Cities that courted the 2028 convention included Houston, Texas (the past host of the 1928 Democratic and 1992 Republican conventions); Miami, Florida (whose metro area was host to the 1968 Republican, 1972 Republican, and 1972 Democratic conventions); and Nashville, Tennessee. Another city that received consideration was Jacksonville, Florida (which was briefly planned to host the 2020 Republican National Convention, but ultimately did not).

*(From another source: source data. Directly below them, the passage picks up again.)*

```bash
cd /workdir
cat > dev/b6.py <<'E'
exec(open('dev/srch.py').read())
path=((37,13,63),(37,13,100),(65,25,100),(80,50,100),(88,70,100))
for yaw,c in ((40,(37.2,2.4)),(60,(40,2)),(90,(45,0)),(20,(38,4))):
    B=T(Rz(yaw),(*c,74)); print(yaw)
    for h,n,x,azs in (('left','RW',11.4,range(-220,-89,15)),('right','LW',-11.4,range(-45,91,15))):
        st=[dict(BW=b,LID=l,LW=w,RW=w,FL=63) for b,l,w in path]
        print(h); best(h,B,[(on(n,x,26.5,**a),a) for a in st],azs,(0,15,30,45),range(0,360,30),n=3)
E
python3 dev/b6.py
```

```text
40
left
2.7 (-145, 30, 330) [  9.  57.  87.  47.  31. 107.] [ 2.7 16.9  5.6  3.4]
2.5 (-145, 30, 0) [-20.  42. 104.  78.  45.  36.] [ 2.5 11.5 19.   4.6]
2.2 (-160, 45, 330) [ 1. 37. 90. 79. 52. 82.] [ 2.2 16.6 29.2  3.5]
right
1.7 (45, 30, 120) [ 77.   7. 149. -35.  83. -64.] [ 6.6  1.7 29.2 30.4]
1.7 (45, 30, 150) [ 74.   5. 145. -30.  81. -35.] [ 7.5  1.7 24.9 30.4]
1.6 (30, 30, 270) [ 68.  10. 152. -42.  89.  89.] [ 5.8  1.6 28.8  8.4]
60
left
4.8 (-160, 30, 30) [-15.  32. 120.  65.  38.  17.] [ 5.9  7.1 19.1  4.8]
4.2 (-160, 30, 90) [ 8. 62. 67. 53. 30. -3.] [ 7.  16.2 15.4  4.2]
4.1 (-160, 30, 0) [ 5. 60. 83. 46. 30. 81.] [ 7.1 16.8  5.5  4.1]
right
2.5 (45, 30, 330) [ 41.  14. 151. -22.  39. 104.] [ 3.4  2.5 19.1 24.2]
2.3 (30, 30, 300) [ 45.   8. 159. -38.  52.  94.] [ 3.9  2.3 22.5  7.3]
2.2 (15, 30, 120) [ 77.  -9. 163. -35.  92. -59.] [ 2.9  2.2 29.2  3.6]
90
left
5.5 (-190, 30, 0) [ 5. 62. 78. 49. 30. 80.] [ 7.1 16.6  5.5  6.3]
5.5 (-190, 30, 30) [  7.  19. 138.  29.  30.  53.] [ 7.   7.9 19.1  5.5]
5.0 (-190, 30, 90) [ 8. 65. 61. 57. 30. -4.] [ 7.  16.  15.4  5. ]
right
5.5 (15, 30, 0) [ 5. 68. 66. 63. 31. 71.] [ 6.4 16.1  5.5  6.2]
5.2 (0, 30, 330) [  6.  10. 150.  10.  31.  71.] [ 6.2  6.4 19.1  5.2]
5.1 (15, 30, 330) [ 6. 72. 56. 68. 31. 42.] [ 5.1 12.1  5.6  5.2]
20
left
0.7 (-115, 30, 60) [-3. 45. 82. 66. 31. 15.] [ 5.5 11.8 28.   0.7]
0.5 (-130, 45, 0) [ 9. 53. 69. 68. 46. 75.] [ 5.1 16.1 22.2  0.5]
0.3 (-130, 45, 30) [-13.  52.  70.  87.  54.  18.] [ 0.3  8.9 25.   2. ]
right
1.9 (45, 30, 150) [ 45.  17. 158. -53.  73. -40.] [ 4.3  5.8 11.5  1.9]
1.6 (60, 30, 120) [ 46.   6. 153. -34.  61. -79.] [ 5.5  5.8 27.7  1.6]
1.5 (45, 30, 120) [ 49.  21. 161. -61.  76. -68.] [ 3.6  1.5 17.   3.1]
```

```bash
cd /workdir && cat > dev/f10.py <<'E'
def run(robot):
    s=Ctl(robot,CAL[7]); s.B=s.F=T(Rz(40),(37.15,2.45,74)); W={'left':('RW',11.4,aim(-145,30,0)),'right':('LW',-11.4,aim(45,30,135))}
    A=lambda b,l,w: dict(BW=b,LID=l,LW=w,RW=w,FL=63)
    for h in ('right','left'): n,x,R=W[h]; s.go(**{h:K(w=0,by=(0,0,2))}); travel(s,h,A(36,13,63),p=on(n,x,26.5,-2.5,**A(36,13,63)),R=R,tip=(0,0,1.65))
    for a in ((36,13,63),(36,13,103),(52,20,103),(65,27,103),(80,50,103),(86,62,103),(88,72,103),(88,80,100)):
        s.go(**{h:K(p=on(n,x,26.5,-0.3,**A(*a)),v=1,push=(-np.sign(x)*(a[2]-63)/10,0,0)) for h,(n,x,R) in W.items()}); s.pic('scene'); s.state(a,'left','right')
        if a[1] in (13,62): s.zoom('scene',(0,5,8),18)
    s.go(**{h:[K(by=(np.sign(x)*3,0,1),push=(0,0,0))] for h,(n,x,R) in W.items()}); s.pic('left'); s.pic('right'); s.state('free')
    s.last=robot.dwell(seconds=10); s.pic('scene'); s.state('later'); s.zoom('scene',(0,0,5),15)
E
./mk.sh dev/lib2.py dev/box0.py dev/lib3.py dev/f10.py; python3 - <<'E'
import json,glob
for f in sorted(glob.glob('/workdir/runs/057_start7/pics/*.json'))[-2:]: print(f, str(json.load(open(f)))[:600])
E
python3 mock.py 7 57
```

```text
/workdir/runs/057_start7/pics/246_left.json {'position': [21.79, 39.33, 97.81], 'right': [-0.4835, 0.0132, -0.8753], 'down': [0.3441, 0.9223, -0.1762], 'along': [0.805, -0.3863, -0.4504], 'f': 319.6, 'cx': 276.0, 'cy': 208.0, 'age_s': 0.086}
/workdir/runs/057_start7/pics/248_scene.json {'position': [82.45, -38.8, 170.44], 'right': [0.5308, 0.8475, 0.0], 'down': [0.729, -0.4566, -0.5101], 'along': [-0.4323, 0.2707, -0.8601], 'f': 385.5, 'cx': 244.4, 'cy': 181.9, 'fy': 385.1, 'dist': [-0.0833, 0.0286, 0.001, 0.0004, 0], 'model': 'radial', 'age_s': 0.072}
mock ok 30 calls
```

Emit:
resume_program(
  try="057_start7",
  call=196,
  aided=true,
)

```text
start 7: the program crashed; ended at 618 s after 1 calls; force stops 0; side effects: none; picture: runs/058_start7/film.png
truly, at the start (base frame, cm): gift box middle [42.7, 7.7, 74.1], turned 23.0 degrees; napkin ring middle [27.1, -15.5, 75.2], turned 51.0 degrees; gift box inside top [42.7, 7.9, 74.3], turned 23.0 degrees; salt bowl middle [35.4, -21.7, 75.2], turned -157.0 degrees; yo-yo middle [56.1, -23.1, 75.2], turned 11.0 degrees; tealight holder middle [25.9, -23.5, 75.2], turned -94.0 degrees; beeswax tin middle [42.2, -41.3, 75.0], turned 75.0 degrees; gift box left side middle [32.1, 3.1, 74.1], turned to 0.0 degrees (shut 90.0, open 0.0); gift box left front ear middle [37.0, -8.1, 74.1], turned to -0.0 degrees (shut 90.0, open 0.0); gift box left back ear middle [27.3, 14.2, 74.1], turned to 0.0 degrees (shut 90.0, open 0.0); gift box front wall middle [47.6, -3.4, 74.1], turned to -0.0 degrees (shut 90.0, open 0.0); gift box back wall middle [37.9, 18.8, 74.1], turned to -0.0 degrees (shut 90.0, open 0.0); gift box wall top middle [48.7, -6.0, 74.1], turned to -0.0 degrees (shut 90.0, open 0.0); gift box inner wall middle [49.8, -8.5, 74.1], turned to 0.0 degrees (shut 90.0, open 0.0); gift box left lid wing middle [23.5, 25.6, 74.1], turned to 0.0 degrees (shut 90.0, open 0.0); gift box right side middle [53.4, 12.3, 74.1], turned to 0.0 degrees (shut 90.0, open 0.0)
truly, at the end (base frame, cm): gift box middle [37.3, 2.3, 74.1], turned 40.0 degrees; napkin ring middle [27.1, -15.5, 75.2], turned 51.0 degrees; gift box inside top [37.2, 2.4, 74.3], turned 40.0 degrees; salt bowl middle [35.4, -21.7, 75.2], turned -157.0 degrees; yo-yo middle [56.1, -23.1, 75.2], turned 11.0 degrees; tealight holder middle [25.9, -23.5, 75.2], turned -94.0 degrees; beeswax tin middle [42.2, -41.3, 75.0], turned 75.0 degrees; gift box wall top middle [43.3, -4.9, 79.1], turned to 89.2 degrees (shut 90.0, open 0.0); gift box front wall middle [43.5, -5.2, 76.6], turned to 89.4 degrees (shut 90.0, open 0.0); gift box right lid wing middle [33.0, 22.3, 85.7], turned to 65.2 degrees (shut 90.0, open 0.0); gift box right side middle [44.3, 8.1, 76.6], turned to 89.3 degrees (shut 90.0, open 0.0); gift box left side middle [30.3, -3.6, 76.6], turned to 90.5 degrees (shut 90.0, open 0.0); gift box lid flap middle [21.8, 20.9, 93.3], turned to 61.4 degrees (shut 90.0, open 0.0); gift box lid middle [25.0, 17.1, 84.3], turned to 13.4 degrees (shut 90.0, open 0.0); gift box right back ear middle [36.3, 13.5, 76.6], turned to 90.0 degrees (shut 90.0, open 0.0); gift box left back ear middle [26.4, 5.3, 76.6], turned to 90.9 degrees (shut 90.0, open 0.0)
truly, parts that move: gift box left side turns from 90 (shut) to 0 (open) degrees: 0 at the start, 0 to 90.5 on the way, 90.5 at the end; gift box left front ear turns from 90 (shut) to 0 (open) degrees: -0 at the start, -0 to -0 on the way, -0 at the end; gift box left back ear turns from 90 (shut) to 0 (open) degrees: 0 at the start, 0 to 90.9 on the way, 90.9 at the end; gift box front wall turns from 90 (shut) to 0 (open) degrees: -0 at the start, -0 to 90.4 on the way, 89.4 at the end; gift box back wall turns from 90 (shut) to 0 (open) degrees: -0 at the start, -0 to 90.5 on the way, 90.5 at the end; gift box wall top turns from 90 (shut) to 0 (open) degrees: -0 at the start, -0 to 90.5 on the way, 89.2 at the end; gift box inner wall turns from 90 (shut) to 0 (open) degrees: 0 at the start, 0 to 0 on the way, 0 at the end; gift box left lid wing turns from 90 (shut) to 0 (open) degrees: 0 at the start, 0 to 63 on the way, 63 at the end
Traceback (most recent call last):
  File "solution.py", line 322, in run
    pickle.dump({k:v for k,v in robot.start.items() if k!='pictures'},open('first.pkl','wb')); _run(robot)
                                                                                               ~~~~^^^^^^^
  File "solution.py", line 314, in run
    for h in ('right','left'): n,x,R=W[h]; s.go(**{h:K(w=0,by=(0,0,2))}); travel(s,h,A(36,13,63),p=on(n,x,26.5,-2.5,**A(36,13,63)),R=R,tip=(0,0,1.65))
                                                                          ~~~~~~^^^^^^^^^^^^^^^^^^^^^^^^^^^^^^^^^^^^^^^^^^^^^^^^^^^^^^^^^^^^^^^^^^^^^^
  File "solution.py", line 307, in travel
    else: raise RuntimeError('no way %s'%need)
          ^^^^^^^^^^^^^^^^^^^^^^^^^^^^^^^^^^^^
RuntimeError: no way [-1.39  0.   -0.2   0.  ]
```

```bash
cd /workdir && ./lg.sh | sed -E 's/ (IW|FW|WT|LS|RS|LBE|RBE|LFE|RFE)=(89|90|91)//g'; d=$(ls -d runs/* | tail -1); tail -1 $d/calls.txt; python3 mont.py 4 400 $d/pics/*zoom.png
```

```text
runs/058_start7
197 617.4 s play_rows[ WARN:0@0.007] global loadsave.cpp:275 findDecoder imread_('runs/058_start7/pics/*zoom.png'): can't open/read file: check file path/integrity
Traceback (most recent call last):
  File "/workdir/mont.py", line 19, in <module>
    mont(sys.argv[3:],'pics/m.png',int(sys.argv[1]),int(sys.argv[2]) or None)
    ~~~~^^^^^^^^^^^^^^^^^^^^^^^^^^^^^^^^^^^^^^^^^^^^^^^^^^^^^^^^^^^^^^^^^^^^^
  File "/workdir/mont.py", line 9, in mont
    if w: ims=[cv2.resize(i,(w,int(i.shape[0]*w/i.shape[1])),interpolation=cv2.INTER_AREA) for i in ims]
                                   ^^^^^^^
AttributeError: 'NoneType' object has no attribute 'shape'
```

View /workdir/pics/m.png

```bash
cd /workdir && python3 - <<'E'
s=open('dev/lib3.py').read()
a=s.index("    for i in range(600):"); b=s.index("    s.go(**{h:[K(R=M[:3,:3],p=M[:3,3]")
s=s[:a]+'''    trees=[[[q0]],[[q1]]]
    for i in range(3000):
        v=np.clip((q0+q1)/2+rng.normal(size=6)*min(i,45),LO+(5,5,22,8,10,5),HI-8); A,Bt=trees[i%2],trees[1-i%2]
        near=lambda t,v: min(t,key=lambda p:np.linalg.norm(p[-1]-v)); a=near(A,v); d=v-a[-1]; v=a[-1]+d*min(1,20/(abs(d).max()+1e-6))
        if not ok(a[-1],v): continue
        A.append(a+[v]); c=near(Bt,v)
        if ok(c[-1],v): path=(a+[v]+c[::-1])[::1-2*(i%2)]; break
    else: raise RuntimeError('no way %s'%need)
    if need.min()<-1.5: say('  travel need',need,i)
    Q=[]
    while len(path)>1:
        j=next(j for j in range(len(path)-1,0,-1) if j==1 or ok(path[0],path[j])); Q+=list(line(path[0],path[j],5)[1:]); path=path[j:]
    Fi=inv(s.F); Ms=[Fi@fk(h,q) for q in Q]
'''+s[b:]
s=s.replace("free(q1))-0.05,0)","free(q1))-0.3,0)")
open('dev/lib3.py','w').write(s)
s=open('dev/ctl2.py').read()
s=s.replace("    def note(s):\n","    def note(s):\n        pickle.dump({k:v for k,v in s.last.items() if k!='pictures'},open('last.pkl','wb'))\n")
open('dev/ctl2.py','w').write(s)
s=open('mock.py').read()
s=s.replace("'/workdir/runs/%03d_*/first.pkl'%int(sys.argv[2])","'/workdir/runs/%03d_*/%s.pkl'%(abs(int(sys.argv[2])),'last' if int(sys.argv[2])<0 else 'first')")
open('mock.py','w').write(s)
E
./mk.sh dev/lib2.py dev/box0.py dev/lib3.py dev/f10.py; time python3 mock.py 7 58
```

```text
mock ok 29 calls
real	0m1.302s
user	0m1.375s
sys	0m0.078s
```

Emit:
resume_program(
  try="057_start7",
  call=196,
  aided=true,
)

On August 25, 2023, the Republican National Committee chose Houston as the site of their 2028 convention, This is an uncommonly early selection of a convention site. with Houston beating out Nashville and Miami. The general sessions of the convention will take place at the city's Toyota Center arena. Other major venues are to include Daikin Park and the George R. Brown Convention Center.

==Preparations==
As this was the first time that a presidential convention host city had been selected in advance of the preceding convention, Houston Republicans had the unprecedented luxury of observing the 2024 conventions while preparing for their own 2028 convention. A delegation from Houston attended and observed the logistics of the 2024 Republican National Convention in Milwaukee to gain a better understanding of convention logistics.